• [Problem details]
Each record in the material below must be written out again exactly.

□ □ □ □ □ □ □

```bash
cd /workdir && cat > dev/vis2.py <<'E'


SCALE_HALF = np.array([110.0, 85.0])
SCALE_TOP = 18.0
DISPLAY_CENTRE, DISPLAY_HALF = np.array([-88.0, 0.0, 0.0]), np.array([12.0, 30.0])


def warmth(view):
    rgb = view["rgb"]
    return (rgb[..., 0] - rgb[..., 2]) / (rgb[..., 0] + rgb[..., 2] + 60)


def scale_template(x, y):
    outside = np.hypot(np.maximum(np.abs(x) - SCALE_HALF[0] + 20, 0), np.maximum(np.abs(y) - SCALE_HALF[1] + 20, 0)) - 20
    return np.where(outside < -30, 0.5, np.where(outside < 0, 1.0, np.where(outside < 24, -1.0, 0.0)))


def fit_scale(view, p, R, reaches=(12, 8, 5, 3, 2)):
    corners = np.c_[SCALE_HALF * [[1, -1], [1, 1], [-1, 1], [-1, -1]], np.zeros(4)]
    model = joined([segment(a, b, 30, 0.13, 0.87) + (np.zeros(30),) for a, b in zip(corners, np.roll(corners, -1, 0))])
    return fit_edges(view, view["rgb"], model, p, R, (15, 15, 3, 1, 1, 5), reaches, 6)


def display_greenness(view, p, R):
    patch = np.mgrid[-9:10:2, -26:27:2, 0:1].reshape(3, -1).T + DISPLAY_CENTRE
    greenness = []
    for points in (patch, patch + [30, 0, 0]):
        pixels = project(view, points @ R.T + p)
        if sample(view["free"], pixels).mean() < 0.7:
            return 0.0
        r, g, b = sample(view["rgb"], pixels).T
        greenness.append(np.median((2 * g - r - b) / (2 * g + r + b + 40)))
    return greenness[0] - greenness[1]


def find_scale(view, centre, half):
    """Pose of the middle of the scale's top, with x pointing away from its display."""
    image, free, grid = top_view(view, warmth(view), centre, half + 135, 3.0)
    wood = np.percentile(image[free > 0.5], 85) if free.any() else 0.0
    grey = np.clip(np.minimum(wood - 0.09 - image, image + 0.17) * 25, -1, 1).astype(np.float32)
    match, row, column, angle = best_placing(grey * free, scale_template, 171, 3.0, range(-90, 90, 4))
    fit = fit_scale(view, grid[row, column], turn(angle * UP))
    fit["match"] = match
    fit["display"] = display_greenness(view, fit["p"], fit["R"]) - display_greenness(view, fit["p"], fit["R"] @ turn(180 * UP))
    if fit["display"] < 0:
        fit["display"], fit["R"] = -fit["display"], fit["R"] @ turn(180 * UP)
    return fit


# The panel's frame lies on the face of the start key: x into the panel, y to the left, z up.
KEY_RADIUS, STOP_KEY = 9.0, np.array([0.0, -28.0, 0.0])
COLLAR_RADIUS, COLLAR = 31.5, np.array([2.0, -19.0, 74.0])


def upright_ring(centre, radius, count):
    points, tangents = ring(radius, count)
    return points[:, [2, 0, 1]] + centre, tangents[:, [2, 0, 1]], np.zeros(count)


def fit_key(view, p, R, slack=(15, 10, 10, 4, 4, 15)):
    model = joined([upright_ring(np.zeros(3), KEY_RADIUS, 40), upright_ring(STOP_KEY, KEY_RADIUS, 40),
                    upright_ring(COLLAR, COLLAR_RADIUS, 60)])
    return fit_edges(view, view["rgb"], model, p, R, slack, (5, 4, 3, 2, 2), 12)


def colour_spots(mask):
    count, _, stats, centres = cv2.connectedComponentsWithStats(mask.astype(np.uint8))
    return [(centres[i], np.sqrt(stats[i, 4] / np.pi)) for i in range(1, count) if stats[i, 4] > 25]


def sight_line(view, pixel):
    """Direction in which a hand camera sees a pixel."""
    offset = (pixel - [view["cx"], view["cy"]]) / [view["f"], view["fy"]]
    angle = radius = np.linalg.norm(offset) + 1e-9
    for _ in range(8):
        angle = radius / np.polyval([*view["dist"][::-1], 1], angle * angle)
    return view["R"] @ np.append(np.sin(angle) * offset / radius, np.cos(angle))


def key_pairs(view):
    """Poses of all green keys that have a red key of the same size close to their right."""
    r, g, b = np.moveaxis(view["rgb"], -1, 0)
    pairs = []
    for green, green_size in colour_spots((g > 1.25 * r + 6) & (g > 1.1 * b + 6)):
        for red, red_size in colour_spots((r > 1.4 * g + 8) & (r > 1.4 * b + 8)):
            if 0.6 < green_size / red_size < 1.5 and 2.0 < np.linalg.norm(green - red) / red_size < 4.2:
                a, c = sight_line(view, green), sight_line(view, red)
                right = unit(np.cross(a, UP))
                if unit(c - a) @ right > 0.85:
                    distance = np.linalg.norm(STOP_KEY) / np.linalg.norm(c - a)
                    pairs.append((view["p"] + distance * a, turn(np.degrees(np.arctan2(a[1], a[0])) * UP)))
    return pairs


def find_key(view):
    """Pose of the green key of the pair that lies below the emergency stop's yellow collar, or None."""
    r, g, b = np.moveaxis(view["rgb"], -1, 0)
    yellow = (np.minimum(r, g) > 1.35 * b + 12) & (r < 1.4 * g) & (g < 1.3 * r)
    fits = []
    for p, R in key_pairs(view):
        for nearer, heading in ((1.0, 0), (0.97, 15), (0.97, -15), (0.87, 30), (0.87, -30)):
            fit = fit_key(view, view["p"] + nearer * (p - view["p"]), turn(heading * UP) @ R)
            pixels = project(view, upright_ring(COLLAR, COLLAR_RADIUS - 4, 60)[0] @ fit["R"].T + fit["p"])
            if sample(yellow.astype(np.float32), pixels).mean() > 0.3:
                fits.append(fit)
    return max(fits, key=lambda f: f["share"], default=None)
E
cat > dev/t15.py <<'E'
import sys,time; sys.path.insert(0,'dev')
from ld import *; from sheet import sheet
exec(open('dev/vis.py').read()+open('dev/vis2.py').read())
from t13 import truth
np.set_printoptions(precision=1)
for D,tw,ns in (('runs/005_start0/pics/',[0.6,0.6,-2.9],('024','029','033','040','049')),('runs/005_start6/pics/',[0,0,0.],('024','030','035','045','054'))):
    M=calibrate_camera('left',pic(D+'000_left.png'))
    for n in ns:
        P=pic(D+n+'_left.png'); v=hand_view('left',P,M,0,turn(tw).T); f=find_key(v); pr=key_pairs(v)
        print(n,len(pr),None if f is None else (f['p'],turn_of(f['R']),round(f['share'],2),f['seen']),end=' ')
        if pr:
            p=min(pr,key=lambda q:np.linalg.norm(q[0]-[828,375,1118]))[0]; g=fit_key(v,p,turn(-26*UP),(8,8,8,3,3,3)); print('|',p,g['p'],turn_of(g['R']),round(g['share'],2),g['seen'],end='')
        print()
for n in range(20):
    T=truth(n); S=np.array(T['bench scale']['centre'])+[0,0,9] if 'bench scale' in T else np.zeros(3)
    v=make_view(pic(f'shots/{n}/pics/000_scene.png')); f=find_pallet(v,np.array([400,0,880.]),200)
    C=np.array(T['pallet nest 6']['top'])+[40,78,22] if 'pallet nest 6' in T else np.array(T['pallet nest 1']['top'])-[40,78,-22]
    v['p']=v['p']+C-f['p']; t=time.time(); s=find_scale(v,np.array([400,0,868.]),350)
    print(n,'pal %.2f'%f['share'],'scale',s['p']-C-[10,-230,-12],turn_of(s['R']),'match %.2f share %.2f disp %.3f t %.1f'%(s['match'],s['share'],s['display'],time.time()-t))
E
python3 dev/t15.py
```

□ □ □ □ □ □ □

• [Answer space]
```bash
cd /workdir && cat > dev/vis2.py <<'E'


SCALE_HALF = np.array([110.0, 85.0])
SCALE_TOP = 18.0
DISPLAY_CENTRE, DISPLAY_HALF = np.array([-88.0, 0.0, 0.0]), np.array([12.0, 30.0])


def warmth(view):
    rgb = view["rgb"]
    return (rgb[..., 0] - rgb[..., 2]) / (rgb[..., 0] + rgb[..., 2] + 60)


def scale_template(x, y):
    outside = np.hypot(np.maximum(np.abs(x) - SCALE_HALF[0] + 20, 0), np.maximum(np.abs(y) - SCALE_HALF[1] + 20, 0)) - 20
    return np.where(outside < -30, 0.5, np.where(outside < 0, 1.0, np.where(outside < 24, -1.0, 0.0)))


def fit_scale(view, p, R, reaches=(12, 8, 5, 3, 2)):
    corners = np.c_[SCALE_HALF * [[1, -1], [1, 1], [-1, 1], [-1, -1]], np.zeros(4)]
    model = joined([segment(a, b, 30, 0.13, 0.87) + (np.zeros(30),) for a, b in zip(corners, np.roll(corners, -1, 0))])
    return fit_edges(view, view["rgb"], model, p, R, (15, 15, 3, 1, 1, 5), reaches, 6)


def display_greenness(view, p, R):
    patch = np.mgrid[-9:10:2, -26:27:2, 0:1].reshape(3, -1).T + DISPLAY_CENTRE
    greenness = []
    for points in (patch, patch + [30, 0, 0]):
        pixels = project(view, points @ R.T + p)
        if sample(view["free"], pixels).mean() < 0.7:
            return 0.0
        r, g, b = sample(view["rgb"], pixels).T
        greenness.append(np.median((2 * g - r - b) / (2 * g + r + b + 40)))
    return greenness[0] - greenness[1]


def find_scale(view, centre, half):
    """Pose of the middle of the scale's top, with x pointing away from its display."""
    image, free, grid = top_view(view, warmth(view), centre, half + 135, 3.0)
    wood = np.percentile(image[free > 0.5], 85) if free.any() else 0.0
    grey = np.clip(np.minimum(wood - 0.09 - image, image + 0.17) * 25, -1, 1).astype(np.float32)
    match, row, column, angle = best_placing(grey * free, scale_template, 171, 3.0, range(-90, 90, 4))
    fit = fit_scale(view, grid[row, column], turn(angle * UP))
    fit["match"] = match
    fit["display"] = display_greenness(view, fit["p"], fit["R"]) - display_greenness(view, fit["p"], fit["R"] @ turn(180 * UP))
    if fit["display"] < 0:
        fit["display"], fit["R"] = -fit["display"], fit["R"] @ turn(180 * UP)
    return fit


# The panel's frame lies on the face of the start key: x into the panel, y to the left, z up.
KEY_RADIUS, STOP_KEY = 9.0, np.array([0.0, -28.0, 0.0])
COLLAR_RADIUS, COLLAR = 31.5, np.array([2.0, -19.0, 74.0])


def upright_ring(centre, radius, count):
    points, tangents = ring(radius, count)
    return points[:, [2, 0, 1]] + centre, tangents[:, [2, 0, 1]], np.zeros(count)


def fit_key(view, p, R, slack=(15, 10, 10, 4, 4, 15)):
    model = joined([upright_ring(np.zeros(3), KEY_RADIUS, 40), upright_ring(STOP_KEY, KEY_RADIUS, 40),
                    upright_ring(COLLAR, COLLAR_RADIUS, 60)])
    return fit_edges(view, view["rgb"], model, p, R, slack, (5, 4, 3, 2, 2), 12)


def colour_spots(mask):
    count, _, stats, centres = cv2.connectedComponentsWithStats(mask.astype(np.uint8))
    return [(centres[i], np.sqrt(stats[i, 4] / np.pi)) for i in range(1, count) if stats[i, 4] > 25]


def sight_line(view, pixel):
    """Direction in which a hand camera sees a pixel."""
    offset = (pixel - [view["cx"], view["cy"]]) / [view["f"], view["fy"]]
    angle = radius = np.linalg.norm(offset) + 1e-9
    for _ in range(8):
        angle = radius / np.polyval([*view["dist"][::-1], 1], angle * angle)
    return view["R"] @ np.append(np.sin(angle) * offset / radius, np.cos(angle))


def key_pairs(view):
    """Poses of all green keys that have a red key of the same size close to their right."""
    r, g, b = np.moveaxis(view["rgb"], -1, 0)
    pairs = []
    for green, green_size in colour_spots((g > 1.25 * r + 6) & (g > 1.1 * b + 6)):
        for red, red_size in colour_spots((r > 1.4 * g + 8) & (r > 1.4 * b + 8)):
            if 0.6 < green_size / red_size < 1.5 and 2.0 < np.linalg.norm(green - red) / red_size < 4.2:
                a, c = sight_line(view, green), sight_line(view, red)
                right = unit(np.cross(a, UP))
                if unit(c - a) @ right > 0.85:
                    distance = np.linalg.norm(STOP_KEY) / np.linalg.norm(c - a)
                    pairs.append((view["p"] + distance * a, turn(np.degrees(np.arctan2(a[1], a[0])) * UP)))
    return pairs


def find_key(view):
    """Pose of the green key of the pair that lies below the emergency stop's yellow collar, or None."""
    r, g, b = np.moveaxis(view["rgb"], -1, 0)
    yellow = (np.minimum(r, g) > 1.35 * b + 12) & (r < 1.4 * g) & (g < 1.3 * r)
    fits = []
    for p, R in key_pairs(view):
        for nearer, heading in ((1.0, 0), (0.97, 15), (0.97, -15), (0.87, 30), (0.87, -30)):
            fit = fit_key(view, view["p"] + nearer * (p - view["p"]), turn(heading * UP) @ R)
            pixels = project(view, upright_ring(COLLAR, COLLAR_RADIUS - 4, 60)[0] @ fit["R"].T + fit["p"])
            if sample(yellow.astype(np.float32), pixels).mean() > 0.3:
                fits.append(fit)
    return max(fits, key=lambda f: f["share"], default=None)
E
cat > dev/t15.py <<'E'
import sys,time; sys.path.insert(0,'dev')
from ld import *; from sheet import sheet
exec(open('dev/vis.py').read()+open('dev/vis2.py').read())
from t13 import truth
np.set_printoptions(precision=1)
for D,tw,ns in (('runs/005_start0/pics/',[0.6,0.6,-2.9],('024','029','033','040','049')),('runs/005_start6/pics/',[0,0,0.],('024','030','035','045','054'))):
    M=calibrate_camera('left',pic(D+'000_left.png'))
    for n in ns:
        P=pic(D+n+'_left.png'); v=hand_view('left',P,M,0,turn(tw).T); f=find_key(v); pr=key_pairs(v)
        print(n,len(pr),None if f is None else (f['p'],turn_of(f['R']),round(f['share'],2),f['seen']),end=' ')
        if pr:
            p=min(pr,key=lambda q:np.linalg.norm(q[0]-[828,375,1118]))[0]; g=fit_key(v,p,turn(-26*UP),(8,8,8,3,3,3)); print('|',p,g['p'],turn_of(g['R']),round(g['share'],2),g['seen'],end='')
        print()
for n in range(20):
    T=truth(n); S=np.array(T['bench scale']['centre'])+[0,0,9] if 'bench scale' in T else np.zeros(3)
    v=make_view(pic(f'shots/{n}/pics/000_scene.png')); f=find_pallet(v,np.array([400,0,880.]),200)
    C=np.array(T['pallet nest 6']['top'])+[40,78,22] if 'pallet nest 6' in T else np.array(T['pallet nest 1']['top'])-[40,78,-22]
    v['p']=v['p']+C-f['p']; t=time.time(); s=find_scale(v,np.array([400,0,868.]),350)
    print(n,'pal %.2f'%f['share'],'scale',s['p']-C-[10,-230,-12],turn_of(s['R']),'match %.2f share %.2f disp %.3f t %.1f'%(s['match'],s['share'],s['display'],time.time()-t))
E
python3 dev/t15.py
```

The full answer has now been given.